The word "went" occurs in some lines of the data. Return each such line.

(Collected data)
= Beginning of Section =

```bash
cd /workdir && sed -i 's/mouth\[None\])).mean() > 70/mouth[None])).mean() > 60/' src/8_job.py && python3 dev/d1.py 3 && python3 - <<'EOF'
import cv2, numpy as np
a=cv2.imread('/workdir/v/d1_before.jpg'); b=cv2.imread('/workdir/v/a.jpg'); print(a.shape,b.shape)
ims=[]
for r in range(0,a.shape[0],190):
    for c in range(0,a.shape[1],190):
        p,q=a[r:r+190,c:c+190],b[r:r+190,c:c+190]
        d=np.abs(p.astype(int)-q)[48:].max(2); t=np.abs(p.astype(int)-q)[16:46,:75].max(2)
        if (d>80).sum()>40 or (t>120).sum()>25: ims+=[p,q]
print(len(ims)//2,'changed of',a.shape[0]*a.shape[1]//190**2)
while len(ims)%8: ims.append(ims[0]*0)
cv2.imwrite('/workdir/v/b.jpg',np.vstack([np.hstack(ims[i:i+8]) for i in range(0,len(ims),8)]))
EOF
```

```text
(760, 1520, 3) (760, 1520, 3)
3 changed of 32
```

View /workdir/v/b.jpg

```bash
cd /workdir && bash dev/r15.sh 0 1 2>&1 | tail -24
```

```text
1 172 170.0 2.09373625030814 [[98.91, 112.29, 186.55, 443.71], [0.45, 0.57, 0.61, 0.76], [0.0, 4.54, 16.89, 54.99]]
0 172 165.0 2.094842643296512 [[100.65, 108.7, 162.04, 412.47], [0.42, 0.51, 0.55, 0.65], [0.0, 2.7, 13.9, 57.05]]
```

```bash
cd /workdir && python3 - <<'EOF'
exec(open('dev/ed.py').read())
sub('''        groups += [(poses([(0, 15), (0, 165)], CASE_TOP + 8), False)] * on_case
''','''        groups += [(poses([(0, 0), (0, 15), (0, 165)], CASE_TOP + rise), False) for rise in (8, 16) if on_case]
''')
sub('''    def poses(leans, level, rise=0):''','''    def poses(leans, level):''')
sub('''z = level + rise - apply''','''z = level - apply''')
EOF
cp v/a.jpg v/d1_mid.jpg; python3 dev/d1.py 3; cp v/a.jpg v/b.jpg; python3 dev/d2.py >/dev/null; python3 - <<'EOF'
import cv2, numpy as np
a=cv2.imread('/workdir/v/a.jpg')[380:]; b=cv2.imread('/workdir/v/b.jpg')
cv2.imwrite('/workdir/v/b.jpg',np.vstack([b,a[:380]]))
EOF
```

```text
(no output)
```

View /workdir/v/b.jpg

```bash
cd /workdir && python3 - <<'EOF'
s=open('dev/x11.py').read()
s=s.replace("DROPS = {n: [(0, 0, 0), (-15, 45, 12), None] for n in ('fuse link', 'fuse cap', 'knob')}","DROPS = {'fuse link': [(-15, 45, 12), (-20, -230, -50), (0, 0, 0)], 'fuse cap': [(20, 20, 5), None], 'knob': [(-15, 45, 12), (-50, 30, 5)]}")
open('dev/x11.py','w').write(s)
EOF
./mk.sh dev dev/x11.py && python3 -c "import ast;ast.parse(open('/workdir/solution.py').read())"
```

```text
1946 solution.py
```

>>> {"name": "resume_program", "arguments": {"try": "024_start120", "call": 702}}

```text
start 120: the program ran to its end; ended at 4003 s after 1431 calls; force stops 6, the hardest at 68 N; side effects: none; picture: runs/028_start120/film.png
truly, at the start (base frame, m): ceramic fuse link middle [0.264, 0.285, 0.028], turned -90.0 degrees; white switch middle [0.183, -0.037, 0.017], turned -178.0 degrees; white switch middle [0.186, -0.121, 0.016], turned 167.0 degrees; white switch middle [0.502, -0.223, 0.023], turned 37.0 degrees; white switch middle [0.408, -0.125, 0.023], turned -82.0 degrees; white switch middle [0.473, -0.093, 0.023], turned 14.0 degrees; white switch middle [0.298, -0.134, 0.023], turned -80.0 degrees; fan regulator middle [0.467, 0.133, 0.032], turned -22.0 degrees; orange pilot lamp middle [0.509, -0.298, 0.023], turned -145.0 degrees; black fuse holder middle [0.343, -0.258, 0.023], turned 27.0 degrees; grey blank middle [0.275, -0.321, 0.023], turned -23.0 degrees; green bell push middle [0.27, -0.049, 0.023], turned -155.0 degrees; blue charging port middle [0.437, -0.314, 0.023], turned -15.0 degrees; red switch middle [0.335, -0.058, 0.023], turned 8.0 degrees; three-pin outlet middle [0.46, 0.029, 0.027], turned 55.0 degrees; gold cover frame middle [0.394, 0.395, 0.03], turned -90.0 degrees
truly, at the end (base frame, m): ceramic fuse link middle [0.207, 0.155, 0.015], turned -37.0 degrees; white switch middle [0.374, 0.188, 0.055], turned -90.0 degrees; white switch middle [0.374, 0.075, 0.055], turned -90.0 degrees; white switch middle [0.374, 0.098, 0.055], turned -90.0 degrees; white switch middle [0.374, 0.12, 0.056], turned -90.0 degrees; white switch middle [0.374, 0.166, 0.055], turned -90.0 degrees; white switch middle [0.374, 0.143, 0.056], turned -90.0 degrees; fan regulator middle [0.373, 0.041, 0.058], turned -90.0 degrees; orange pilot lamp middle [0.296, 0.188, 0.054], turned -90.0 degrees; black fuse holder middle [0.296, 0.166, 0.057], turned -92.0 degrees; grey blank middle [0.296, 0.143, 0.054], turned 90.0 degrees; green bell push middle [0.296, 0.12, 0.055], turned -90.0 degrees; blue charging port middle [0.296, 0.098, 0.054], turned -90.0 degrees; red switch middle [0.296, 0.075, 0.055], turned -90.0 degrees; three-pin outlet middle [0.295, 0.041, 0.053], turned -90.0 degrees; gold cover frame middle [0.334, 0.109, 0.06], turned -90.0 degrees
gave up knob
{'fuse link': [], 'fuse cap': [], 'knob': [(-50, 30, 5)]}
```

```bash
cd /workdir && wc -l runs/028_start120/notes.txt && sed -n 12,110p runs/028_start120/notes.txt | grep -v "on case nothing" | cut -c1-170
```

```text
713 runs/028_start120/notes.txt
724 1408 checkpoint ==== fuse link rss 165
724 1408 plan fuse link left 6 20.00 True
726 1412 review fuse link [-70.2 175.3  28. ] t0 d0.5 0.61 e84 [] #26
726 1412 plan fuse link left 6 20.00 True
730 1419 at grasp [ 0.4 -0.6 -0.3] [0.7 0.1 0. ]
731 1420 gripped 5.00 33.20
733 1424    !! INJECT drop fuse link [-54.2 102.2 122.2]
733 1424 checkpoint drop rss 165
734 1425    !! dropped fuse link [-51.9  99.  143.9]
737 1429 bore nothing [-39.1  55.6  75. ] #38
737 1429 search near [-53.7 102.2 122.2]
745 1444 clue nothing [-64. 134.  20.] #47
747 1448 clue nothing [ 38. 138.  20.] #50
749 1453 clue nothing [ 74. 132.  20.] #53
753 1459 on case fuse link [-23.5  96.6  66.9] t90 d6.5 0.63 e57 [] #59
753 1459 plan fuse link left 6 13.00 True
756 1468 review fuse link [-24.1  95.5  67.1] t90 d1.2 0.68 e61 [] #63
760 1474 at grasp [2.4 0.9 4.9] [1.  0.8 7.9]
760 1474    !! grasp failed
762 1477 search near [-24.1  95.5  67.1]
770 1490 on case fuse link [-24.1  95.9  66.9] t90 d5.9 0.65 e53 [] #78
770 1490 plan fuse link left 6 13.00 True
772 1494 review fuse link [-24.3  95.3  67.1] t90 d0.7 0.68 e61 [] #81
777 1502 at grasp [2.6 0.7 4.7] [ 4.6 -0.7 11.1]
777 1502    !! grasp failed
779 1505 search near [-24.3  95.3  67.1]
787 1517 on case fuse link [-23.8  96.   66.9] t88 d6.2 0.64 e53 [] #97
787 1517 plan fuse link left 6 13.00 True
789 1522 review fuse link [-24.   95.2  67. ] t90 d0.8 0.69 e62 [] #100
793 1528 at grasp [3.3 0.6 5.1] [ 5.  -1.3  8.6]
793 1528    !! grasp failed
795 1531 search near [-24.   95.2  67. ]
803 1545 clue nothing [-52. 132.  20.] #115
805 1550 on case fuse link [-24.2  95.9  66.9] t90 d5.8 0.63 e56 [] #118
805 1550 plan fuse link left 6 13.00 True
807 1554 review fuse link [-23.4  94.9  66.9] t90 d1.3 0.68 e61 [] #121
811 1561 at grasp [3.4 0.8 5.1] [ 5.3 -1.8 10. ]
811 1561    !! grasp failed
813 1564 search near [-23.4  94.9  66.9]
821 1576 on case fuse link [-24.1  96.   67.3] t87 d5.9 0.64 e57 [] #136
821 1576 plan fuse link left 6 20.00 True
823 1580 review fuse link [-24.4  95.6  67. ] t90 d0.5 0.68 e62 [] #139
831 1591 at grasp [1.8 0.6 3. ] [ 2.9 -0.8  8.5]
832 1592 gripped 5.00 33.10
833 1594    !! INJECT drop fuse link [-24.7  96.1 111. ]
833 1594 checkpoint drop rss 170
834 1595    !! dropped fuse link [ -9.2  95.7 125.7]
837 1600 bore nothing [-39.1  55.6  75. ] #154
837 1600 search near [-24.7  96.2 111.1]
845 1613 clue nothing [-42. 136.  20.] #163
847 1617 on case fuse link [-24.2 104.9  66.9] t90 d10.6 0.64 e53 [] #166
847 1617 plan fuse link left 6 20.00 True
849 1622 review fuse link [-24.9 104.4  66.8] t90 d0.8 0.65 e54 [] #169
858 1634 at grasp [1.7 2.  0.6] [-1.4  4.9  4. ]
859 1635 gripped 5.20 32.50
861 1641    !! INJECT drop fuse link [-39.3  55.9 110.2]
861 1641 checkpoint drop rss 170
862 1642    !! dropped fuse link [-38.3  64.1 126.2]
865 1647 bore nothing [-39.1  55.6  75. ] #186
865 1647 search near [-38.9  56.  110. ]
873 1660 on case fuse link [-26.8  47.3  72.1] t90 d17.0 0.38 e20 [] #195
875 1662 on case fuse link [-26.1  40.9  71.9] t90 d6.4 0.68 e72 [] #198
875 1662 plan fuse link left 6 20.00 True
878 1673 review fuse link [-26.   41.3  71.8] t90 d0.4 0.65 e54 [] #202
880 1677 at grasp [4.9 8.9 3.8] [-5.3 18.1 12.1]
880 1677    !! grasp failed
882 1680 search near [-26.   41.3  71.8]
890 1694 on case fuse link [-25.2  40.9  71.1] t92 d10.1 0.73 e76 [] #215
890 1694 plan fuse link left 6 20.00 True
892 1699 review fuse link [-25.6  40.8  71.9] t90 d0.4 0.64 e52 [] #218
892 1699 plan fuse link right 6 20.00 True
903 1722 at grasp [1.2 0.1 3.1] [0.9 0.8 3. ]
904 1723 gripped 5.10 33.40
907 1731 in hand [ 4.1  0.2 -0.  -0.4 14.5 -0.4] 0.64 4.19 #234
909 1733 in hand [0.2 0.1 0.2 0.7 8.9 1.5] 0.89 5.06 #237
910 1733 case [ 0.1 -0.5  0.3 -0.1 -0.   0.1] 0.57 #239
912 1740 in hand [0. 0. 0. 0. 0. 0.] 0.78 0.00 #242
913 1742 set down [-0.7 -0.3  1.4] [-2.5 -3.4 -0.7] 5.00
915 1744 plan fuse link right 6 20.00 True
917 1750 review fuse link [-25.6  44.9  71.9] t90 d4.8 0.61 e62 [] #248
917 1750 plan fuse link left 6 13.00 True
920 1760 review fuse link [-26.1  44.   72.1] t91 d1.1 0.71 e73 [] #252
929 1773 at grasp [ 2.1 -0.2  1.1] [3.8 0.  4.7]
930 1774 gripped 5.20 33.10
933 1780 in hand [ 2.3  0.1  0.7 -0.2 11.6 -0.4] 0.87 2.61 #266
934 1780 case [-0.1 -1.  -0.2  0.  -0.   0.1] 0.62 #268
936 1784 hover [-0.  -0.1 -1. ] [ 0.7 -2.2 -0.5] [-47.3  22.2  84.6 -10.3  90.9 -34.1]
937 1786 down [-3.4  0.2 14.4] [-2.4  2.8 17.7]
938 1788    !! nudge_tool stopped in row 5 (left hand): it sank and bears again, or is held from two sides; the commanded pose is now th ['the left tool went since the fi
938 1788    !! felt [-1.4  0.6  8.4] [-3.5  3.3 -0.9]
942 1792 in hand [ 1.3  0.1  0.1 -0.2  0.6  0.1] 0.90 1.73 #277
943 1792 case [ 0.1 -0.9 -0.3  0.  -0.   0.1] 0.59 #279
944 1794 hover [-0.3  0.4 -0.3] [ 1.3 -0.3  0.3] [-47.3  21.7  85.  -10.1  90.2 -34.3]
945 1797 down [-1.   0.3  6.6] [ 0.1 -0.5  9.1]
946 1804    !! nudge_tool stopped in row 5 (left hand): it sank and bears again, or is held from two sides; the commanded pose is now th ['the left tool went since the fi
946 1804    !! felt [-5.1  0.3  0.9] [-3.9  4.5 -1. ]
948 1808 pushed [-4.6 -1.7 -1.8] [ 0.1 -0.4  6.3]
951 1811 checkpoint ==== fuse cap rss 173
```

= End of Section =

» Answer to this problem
938 1788    !! nudge_tool stopped in row 5 (left hand): it sank and bears again, or is held from two sides; the commanded pose is now th ['the left tool went since the fi
946 1804    !! nudge_tool stopped in row 5 (left hand): it sank and bears again, or is held from two sides; the commanded pose is now th ['the left tool went since the fi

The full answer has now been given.